With the onset of winter, the troops, without shelter and exposed to the elements, suffered frostbite. In October, Hamilton was replaced by Charles Monro, who recommended an end to the campaign. Kitchener was dispatched by the British government to check on the situation. Appalled at what he saw and persuaded by Monro, he returned to London and urged evacuation. Finally, in January 1916, the curtain fell on the whole sorry ‘side show’, the last troops leaving on 9 January.

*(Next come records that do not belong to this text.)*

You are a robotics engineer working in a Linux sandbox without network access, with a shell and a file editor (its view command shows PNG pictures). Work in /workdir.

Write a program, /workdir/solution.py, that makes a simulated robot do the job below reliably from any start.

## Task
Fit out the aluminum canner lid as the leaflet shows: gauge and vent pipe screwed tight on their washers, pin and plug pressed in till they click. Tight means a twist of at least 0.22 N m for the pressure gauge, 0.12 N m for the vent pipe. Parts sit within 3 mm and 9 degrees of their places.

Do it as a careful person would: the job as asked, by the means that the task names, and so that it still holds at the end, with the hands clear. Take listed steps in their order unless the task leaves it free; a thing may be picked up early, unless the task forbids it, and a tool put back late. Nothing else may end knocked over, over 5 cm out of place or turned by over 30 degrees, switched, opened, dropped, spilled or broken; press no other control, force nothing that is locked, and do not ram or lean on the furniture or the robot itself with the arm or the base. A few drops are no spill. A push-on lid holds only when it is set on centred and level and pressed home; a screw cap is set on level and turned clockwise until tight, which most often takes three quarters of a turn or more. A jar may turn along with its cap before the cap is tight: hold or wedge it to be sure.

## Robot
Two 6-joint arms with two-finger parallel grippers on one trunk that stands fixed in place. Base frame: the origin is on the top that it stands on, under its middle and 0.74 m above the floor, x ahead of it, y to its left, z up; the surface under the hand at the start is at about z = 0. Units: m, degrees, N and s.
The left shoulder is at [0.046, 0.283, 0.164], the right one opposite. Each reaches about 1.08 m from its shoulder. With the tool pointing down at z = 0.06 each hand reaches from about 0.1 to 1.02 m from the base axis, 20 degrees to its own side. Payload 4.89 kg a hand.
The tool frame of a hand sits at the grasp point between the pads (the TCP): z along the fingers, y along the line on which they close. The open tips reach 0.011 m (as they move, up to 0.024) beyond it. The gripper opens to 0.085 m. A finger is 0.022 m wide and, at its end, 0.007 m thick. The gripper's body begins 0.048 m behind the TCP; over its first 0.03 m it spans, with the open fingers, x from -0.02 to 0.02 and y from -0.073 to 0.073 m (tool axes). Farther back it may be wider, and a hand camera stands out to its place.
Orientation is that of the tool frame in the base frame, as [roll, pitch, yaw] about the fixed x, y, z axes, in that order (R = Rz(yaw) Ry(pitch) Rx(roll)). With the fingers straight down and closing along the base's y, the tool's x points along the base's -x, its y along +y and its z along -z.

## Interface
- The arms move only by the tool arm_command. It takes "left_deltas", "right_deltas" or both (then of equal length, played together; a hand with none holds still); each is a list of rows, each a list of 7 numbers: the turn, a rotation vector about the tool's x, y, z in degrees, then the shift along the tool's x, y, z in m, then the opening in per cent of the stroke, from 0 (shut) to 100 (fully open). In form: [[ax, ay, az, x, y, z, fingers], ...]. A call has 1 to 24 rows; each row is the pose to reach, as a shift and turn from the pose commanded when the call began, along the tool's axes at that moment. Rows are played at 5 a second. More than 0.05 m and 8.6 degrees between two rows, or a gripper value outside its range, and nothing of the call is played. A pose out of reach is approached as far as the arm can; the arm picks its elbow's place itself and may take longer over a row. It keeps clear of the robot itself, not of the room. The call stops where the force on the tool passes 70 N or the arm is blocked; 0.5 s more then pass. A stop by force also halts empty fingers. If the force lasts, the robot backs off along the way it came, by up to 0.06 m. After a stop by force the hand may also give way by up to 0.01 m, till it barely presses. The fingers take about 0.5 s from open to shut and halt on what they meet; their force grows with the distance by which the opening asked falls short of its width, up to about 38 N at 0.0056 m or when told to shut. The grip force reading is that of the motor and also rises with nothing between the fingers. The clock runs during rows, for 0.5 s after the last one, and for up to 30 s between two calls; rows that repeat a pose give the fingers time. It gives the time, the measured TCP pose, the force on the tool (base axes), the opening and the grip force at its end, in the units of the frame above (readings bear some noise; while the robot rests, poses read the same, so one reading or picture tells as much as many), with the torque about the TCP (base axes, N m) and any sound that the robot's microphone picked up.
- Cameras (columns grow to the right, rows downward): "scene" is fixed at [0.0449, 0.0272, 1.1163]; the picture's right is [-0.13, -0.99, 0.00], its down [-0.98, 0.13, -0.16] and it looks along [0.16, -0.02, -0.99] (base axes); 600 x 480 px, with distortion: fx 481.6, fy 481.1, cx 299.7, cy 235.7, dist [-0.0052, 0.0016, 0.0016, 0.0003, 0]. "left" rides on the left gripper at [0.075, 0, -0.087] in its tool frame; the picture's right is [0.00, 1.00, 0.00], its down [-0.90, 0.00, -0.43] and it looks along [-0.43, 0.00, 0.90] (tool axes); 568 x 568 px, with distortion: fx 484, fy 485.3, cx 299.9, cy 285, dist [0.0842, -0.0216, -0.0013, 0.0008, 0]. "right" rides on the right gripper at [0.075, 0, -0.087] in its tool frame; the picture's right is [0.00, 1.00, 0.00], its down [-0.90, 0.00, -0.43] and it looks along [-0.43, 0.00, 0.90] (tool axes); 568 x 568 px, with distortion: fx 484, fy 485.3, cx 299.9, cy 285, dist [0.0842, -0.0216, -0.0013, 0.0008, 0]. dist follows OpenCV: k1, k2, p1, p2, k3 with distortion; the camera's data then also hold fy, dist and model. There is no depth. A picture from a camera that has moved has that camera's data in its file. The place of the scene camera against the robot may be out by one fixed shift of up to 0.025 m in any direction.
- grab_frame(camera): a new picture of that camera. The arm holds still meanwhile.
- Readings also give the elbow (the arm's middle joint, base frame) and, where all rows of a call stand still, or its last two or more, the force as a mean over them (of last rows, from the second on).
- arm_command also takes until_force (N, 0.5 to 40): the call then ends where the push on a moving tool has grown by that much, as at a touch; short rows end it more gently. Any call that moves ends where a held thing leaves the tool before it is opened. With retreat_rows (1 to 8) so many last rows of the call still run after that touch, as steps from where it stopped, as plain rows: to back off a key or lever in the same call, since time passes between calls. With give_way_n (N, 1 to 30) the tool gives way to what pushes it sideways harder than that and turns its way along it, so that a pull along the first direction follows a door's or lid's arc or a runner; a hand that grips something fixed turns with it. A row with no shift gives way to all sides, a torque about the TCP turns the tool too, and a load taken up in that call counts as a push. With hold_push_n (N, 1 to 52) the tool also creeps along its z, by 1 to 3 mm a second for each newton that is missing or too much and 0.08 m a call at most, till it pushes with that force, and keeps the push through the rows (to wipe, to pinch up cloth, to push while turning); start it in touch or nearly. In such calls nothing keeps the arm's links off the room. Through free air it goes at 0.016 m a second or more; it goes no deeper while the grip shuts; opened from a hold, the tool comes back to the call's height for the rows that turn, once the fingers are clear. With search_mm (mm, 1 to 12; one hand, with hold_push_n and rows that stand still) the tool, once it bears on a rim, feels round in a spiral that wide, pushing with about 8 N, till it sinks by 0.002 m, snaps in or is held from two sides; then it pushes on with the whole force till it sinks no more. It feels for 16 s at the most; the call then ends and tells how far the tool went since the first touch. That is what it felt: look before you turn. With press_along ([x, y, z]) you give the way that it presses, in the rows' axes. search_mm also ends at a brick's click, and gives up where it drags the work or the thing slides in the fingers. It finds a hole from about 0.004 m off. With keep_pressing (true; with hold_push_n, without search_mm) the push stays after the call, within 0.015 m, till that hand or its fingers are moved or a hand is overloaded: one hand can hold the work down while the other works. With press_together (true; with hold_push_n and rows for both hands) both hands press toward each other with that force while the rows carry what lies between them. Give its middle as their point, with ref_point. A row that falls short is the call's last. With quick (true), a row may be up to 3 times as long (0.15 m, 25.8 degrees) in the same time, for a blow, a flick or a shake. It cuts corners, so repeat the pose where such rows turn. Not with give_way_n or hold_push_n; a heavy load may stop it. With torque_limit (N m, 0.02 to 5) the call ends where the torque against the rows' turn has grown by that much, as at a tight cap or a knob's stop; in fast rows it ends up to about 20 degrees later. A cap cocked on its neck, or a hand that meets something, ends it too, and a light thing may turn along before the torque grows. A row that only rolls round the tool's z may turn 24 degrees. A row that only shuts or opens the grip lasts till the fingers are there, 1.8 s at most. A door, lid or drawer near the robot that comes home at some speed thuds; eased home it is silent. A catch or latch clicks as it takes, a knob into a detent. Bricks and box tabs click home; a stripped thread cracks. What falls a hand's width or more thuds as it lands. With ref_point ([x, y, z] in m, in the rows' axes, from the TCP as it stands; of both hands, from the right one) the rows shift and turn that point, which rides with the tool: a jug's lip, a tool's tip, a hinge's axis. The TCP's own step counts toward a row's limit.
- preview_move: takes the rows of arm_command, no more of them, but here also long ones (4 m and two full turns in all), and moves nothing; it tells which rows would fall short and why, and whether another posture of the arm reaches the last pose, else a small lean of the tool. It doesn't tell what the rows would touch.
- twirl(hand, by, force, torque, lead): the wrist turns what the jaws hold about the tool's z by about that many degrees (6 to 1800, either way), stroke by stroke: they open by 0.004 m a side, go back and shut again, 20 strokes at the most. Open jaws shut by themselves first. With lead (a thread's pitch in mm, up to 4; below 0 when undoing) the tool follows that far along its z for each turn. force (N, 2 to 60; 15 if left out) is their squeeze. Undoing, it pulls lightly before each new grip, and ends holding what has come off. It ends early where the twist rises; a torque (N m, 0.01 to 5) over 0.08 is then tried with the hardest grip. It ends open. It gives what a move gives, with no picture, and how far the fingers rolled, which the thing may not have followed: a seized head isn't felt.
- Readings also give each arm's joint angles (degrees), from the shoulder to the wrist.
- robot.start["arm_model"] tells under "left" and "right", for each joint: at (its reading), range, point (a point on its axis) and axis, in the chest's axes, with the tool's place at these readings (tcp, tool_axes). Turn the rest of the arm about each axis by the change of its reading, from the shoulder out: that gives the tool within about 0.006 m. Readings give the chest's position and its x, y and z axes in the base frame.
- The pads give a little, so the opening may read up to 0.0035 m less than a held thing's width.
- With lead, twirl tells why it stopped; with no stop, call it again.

The campaign had indeed diverted Turkish forces away from Russia but it was considered a complete failure, one that cost 140,000 Allied casualties. Churchill, contrite, resigned and punished himself by joining a company of Royal Scot Fusiliers on the Western Front. (He returned to politics a year later and in 1917 was appointed Minister of Munitions). Meanwhile, Kitchener, who had been progressively side-lined, was sent on a diplomatic mission to Russia. On 5 June 1916, his ship, the HMS Hampshire, hit a German mine off the Orkney Islands and sunk. His body was never found.
The failure of Gallipoli also heralded the end of Herbert Asquith as prime minister – on 25 May 1915, his Liberal government was forced into a coalition, and on 5 December 1916, he was replaced as prime minister by David Lloyd George.
25 April, the date the ANZACs initially landed in Gallipoli in 1915, is now marked annually as a day of remembrance, known as Anzac Day.